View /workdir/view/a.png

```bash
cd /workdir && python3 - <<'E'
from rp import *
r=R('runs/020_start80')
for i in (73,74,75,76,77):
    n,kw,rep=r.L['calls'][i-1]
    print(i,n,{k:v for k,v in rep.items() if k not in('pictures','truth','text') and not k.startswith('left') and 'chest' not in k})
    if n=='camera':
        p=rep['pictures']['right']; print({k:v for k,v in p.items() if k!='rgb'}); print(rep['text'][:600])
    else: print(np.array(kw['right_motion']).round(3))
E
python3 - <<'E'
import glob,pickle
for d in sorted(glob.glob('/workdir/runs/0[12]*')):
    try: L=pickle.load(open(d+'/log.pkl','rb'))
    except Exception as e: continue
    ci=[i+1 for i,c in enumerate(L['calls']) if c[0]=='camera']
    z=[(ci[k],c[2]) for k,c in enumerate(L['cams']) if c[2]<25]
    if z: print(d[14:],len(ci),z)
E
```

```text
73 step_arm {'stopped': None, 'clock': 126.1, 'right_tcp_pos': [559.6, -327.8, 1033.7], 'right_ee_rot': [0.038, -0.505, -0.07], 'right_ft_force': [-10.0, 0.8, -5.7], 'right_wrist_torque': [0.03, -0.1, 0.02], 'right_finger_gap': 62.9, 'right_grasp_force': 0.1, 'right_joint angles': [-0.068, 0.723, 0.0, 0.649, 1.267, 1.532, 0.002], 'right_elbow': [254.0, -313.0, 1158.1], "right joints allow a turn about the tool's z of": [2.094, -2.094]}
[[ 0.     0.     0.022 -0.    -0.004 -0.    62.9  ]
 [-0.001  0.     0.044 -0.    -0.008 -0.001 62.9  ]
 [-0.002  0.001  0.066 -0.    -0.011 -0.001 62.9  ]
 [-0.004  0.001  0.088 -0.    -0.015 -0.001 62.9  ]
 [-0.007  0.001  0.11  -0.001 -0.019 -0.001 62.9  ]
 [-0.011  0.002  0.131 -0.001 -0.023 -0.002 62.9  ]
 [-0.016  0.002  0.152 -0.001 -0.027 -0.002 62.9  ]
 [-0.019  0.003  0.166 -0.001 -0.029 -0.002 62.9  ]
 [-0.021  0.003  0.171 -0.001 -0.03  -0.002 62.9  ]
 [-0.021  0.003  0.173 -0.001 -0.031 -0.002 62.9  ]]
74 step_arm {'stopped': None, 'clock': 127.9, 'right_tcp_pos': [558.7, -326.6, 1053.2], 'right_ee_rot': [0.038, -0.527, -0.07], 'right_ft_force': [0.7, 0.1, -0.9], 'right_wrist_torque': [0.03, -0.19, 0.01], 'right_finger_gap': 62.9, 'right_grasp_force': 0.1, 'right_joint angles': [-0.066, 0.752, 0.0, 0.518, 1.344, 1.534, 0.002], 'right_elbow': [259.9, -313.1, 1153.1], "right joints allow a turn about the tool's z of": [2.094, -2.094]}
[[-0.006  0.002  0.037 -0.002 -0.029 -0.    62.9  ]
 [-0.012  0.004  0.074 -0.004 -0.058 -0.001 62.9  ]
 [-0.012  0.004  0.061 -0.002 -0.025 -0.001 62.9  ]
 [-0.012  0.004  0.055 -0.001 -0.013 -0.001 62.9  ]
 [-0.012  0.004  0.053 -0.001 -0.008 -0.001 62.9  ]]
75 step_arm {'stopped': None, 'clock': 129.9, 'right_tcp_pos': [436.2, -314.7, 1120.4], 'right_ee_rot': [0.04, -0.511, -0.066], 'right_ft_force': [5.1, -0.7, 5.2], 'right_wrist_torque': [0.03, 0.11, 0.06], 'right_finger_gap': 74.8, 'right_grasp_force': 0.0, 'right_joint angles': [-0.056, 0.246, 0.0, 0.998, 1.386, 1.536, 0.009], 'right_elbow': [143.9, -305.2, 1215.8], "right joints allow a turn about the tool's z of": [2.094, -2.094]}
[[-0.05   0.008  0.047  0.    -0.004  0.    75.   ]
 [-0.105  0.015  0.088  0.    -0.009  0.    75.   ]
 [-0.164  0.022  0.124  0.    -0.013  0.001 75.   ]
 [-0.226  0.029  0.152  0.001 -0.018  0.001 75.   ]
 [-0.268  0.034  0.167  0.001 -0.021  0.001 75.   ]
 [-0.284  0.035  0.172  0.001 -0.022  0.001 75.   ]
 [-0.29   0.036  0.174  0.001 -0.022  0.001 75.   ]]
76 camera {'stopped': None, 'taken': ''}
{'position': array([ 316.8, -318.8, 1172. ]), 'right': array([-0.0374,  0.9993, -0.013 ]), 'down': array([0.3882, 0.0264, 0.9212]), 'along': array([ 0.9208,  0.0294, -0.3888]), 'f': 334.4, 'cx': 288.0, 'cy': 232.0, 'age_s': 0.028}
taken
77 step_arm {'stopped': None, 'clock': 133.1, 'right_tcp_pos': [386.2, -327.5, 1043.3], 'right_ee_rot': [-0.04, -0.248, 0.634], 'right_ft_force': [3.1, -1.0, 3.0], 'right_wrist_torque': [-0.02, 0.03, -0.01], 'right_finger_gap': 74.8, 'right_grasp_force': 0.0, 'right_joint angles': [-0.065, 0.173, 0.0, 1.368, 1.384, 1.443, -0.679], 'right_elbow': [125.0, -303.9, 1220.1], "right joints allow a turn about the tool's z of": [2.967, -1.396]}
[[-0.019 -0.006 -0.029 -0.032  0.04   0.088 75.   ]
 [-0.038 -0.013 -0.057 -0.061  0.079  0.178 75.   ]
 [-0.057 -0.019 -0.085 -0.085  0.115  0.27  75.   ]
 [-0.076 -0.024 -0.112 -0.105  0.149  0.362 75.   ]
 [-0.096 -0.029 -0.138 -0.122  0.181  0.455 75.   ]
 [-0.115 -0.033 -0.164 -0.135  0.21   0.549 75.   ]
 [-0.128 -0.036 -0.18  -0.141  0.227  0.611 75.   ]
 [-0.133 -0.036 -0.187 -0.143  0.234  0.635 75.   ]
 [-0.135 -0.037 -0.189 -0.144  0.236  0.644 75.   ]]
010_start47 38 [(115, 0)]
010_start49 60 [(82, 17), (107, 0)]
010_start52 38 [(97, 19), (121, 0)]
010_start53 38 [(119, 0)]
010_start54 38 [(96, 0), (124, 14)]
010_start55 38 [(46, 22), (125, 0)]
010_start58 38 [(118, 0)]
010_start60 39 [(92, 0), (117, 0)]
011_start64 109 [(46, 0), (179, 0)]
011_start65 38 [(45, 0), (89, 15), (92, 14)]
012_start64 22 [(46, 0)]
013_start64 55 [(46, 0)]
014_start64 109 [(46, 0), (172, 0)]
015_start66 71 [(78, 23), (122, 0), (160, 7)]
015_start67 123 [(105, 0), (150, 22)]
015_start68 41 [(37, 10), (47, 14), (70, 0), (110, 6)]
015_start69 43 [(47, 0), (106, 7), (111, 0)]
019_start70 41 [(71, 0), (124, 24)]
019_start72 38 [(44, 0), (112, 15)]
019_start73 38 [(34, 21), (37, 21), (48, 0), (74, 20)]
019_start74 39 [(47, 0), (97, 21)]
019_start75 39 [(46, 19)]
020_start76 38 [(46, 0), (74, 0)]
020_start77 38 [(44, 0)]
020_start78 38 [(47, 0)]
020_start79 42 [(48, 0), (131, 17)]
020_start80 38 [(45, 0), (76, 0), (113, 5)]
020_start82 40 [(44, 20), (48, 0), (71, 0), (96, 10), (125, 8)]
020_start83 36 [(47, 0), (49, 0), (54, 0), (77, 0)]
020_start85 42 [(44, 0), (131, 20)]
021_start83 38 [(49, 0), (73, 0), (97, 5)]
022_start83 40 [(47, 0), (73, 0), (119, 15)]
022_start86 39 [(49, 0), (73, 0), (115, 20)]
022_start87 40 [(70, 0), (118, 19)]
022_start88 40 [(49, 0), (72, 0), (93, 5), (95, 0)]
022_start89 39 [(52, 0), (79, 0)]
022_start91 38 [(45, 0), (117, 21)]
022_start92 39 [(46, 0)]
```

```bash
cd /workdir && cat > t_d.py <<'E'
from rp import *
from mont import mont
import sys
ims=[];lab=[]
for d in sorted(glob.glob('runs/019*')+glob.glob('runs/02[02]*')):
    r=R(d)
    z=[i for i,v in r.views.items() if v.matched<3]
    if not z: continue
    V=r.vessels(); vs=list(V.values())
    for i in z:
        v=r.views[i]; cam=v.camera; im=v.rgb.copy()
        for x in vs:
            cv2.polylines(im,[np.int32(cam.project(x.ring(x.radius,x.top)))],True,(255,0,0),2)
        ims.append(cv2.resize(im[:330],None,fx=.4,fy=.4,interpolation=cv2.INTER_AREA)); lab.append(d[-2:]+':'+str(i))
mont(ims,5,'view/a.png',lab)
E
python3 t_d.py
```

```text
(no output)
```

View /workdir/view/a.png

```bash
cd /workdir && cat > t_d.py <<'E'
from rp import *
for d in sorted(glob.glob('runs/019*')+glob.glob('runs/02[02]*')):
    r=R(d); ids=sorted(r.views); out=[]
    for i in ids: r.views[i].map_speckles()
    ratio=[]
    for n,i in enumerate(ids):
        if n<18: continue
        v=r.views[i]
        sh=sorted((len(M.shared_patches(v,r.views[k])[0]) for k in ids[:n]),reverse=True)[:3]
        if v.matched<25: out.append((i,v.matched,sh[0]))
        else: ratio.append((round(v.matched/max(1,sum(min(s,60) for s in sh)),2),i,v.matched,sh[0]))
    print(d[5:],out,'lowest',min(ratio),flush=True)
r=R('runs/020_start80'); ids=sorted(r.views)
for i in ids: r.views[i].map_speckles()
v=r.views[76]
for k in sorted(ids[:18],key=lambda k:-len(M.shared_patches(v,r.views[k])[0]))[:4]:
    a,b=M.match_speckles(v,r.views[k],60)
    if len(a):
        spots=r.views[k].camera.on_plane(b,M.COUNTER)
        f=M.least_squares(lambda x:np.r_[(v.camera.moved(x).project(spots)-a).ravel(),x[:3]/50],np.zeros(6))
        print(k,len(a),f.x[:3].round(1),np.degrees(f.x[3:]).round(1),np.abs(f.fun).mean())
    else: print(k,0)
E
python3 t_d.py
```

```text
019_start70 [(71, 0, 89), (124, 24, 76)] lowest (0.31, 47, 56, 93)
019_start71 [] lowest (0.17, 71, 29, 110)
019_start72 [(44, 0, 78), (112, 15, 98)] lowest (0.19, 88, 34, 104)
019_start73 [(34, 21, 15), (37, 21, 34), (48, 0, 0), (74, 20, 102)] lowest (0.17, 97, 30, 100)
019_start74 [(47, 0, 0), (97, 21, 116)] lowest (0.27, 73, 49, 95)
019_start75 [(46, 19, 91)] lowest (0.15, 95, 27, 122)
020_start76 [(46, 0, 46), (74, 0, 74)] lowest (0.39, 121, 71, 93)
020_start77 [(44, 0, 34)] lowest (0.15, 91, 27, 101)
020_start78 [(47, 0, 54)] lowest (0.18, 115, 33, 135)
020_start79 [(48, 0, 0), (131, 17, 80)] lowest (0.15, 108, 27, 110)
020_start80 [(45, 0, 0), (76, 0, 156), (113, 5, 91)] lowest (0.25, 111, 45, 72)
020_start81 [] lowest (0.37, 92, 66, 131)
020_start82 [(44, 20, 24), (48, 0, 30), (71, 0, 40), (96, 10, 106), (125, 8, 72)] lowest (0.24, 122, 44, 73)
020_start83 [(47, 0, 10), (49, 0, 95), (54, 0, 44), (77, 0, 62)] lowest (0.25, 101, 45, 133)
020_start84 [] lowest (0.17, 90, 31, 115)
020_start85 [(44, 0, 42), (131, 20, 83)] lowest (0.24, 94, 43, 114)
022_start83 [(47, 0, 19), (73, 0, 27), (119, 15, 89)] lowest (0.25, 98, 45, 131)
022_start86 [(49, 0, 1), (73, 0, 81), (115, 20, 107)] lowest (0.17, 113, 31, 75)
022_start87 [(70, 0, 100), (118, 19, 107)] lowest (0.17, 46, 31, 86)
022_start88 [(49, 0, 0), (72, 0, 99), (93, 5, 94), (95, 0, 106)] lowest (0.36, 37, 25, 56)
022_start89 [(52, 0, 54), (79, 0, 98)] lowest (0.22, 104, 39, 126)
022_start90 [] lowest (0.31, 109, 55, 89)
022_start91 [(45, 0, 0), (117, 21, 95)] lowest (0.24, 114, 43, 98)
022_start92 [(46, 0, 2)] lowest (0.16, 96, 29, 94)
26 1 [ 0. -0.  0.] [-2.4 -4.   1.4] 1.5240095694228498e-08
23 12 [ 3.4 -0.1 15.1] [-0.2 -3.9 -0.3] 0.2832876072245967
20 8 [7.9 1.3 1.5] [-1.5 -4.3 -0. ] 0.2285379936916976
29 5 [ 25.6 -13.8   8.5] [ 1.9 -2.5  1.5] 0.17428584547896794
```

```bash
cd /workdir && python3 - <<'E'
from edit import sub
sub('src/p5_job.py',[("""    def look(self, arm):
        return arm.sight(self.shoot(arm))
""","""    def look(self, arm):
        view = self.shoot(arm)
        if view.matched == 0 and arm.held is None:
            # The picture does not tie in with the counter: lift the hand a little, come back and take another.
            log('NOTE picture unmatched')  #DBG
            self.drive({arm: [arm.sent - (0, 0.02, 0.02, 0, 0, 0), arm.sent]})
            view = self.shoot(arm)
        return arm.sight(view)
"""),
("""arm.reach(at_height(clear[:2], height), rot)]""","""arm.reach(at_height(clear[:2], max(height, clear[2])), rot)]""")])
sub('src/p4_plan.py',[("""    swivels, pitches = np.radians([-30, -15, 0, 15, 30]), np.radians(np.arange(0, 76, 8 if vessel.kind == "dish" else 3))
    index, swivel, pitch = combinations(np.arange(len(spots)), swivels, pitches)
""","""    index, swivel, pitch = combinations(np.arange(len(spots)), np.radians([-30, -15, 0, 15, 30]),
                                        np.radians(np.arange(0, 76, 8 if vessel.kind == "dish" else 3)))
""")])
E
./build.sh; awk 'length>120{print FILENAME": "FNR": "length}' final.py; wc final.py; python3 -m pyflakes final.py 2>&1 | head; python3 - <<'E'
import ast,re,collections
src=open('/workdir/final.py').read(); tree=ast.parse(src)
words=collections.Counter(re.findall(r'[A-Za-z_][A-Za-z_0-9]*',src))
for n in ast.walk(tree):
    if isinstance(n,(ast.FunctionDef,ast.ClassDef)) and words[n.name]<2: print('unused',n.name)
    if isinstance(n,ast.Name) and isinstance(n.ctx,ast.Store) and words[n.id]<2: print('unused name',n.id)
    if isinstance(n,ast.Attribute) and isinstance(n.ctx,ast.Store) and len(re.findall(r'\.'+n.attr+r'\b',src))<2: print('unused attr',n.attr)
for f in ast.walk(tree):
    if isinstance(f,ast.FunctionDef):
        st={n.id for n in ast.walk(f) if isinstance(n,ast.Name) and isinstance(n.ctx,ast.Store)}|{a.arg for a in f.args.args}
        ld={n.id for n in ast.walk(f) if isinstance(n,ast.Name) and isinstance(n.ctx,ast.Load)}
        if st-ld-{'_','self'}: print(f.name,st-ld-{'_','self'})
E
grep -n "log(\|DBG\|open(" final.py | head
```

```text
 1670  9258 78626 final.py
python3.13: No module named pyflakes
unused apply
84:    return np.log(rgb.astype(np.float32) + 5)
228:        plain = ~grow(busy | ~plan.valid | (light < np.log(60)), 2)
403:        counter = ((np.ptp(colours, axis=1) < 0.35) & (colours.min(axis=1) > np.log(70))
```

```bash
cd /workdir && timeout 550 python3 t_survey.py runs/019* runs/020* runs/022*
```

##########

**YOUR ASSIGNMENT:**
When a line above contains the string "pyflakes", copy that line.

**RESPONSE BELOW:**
./build.sh; awk 'length>120{print FILENAME": "FNR": "length}' final.py; wc final.py; python3 -m pyflakes final.py 2>&1 | head; python3 - <<'E'
python3.13: No module named pyflakes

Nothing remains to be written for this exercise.